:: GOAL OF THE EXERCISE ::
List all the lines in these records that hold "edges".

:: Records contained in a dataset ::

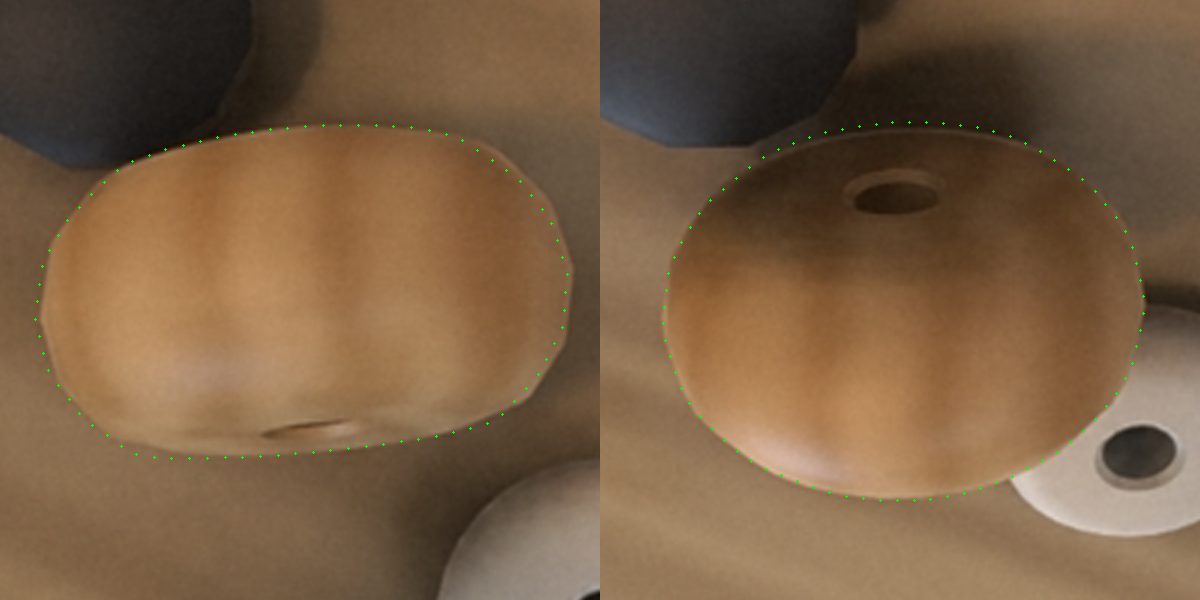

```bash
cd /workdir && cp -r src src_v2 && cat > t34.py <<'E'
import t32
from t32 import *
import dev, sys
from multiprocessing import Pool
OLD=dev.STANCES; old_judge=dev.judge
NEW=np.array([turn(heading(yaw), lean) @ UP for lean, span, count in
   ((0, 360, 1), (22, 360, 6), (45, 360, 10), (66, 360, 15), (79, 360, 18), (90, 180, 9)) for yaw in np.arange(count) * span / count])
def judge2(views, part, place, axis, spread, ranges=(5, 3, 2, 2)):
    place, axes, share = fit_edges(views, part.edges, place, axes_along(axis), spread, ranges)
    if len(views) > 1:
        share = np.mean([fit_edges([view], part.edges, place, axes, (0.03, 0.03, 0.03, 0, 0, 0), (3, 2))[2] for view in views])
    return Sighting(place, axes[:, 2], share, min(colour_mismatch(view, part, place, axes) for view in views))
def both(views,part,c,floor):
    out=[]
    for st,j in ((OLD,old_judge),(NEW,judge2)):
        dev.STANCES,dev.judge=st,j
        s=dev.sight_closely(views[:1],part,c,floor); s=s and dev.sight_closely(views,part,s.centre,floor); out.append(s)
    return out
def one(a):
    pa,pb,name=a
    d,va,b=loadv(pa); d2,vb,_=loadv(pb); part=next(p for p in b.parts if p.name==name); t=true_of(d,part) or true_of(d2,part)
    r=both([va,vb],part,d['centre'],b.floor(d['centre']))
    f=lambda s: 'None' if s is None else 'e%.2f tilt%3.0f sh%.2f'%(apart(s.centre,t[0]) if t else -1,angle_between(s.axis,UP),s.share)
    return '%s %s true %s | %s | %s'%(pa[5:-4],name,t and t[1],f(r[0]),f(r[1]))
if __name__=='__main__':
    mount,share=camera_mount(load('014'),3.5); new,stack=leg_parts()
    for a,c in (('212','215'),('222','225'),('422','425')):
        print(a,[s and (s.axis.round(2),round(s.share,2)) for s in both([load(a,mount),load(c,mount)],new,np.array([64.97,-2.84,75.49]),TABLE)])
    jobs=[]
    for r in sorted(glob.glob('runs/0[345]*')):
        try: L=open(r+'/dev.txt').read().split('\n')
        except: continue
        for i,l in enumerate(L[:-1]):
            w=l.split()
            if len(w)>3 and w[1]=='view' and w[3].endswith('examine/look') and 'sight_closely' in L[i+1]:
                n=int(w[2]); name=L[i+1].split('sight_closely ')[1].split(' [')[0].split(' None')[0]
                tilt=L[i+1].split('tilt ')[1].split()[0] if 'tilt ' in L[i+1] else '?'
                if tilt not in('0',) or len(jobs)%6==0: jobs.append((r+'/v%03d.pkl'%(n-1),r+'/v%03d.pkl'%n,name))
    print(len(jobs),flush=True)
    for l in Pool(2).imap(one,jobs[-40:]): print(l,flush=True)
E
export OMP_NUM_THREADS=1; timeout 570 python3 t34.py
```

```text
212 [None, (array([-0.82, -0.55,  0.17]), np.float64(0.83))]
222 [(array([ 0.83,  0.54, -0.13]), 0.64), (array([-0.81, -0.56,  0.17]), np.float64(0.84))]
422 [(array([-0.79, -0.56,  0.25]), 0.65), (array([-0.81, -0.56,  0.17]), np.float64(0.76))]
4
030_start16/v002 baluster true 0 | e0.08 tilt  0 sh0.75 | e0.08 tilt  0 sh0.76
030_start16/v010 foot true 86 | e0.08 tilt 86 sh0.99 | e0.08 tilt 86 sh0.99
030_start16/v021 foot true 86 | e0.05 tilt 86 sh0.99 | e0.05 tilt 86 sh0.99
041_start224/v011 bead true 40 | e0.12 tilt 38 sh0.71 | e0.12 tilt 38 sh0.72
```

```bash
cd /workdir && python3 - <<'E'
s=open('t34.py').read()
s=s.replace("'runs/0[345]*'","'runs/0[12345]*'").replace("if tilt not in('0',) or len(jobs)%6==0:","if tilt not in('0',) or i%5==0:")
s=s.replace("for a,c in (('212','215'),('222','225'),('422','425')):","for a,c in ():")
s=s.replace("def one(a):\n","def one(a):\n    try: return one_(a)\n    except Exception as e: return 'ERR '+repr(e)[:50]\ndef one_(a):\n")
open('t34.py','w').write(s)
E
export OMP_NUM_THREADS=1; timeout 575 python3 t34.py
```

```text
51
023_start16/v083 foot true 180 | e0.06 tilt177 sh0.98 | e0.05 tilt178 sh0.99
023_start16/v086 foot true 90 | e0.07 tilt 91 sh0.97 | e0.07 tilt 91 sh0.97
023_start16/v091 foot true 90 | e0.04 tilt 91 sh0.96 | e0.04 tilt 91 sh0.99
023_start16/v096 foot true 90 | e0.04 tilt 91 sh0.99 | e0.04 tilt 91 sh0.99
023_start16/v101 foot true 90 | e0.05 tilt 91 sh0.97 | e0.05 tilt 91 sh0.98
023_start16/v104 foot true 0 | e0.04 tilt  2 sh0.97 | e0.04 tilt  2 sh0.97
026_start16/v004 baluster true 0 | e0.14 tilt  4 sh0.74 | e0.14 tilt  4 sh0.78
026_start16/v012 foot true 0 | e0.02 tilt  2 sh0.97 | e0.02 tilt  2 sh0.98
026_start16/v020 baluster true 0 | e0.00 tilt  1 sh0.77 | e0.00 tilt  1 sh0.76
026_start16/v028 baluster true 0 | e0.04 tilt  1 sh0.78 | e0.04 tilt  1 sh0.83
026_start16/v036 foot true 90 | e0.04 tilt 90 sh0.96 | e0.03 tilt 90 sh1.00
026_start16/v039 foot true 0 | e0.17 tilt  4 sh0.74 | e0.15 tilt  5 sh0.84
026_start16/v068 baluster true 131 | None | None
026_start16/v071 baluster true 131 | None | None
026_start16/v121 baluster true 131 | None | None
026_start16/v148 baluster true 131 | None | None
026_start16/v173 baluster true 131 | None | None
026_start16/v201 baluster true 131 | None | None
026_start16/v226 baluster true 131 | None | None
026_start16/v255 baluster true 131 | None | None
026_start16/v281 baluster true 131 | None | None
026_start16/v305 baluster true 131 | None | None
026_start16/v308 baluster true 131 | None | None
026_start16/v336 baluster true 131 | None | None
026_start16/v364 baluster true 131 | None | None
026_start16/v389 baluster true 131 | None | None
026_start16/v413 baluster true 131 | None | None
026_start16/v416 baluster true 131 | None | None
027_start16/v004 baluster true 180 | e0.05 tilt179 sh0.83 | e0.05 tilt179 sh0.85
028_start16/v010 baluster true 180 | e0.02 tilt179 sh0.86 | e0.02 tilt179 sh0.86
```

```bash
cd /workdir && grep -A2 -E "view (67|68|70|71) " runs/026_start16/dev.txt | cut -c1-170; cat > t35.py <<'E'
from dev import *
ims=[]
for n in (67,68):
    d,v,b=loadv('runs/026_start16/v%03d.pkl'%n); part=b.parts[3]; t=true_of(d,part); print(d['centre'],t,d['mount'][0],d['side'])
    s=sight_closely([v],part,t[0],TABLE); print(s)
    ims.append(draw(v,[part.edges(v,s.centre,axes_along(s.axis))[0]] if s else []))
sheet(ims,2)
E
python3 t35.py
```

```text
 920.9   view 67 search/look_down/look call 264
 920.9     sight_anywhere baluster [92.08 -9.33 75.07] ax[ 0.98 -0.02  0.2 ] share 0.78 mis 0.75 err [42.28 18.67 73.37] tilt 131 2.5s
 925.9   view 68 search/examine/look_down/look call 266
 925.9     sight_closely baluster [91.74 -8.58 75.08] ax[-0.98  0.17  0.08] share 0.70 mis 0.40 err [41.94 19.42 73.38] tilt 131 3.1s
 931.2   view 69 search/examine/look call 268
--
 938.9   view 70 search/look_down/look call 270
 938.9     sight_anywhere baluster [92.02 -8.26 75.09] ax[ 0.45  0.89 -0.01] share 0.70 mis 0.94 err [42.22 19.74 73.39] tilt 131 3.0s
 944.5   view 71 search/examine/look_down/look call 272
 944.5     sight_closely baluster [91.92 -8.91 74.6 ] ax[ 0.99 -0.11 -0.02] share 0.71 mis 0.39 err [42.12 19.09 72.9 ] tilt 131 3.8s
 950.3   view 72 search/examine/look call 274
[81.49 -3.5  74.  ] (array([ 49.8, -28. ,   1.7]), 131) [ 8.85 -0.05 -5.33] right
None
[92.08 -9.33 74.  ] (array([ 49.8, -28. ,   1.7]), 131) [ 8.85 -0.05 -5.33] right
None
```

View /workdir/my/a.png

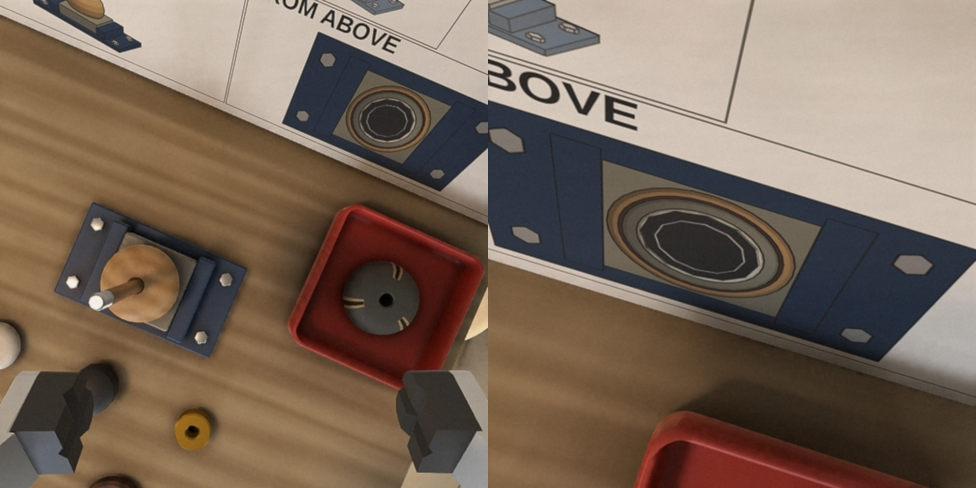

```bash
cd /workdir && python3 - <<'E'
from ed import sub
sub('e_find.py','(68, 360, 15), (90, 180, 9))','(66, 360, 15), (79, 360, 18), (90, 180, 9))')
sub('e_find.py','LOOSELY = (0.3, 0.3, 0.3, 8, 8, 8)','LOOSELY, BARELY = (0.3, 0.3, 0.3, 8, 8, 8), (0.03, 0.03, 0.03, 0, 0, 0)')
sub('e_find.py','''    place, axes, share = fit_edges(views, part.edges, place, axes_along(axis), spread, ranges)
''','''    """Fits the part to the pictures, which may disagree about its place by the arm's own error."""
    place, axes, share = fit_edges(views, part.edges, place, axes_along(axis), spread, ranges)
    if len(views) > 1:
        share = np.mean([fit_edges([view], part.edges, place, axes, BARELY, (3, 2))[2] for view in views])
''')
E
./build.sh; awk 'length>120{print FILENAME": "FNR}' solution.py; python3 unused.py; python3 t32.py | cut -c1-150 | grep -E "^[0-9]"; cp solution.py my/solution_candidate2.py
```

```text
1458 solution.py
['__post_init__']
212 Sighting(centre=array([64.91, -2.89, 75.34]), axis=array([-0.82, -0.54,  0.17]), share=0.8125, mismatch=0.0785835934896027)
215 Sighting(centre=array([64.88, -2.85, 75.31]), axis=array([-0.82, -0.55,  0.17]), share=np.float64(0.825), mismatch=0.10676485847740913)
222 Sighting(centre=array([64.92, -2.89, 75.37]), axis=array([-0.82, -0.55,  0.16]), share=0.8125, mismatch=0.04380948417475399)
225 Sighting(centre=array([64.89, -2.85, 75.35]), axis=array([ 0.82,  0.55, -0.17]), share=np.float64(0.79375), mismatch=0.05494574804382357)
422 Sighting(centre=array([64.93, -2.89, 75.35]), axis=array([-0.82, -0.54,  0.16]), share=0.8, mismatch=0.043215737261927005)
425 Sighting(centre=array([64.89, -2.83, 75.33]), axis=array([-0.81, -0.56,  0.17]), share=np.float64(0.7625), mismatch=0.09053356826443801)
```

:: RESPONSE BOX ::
    place, axes, share = fit_edges(views, part.edges, place, axes_along(axis), spread, ranges)
        share = np.mean([fit_edges([view], part.edges, place, axes, (0.03, 0.03, 0.03, 0, 0, 0), (3, 2))[2] for view in views])
    ims.append(draw(v,[part.edges(v,s.centre,axes_along(s.axis))[0]] if s else []))
sub('e_find.py','''    place, axes, share = fit_edges(views, part.edges, place, axes_along(axis), spread, ranges)
    place, axes, share = fit_edges(views, part.edges, place, axes_along(axis), spread, ranges)
        share = np.mean([fit_edges([view], part.edges, place, axes, BARELY, (3, 2))[2] for view in views])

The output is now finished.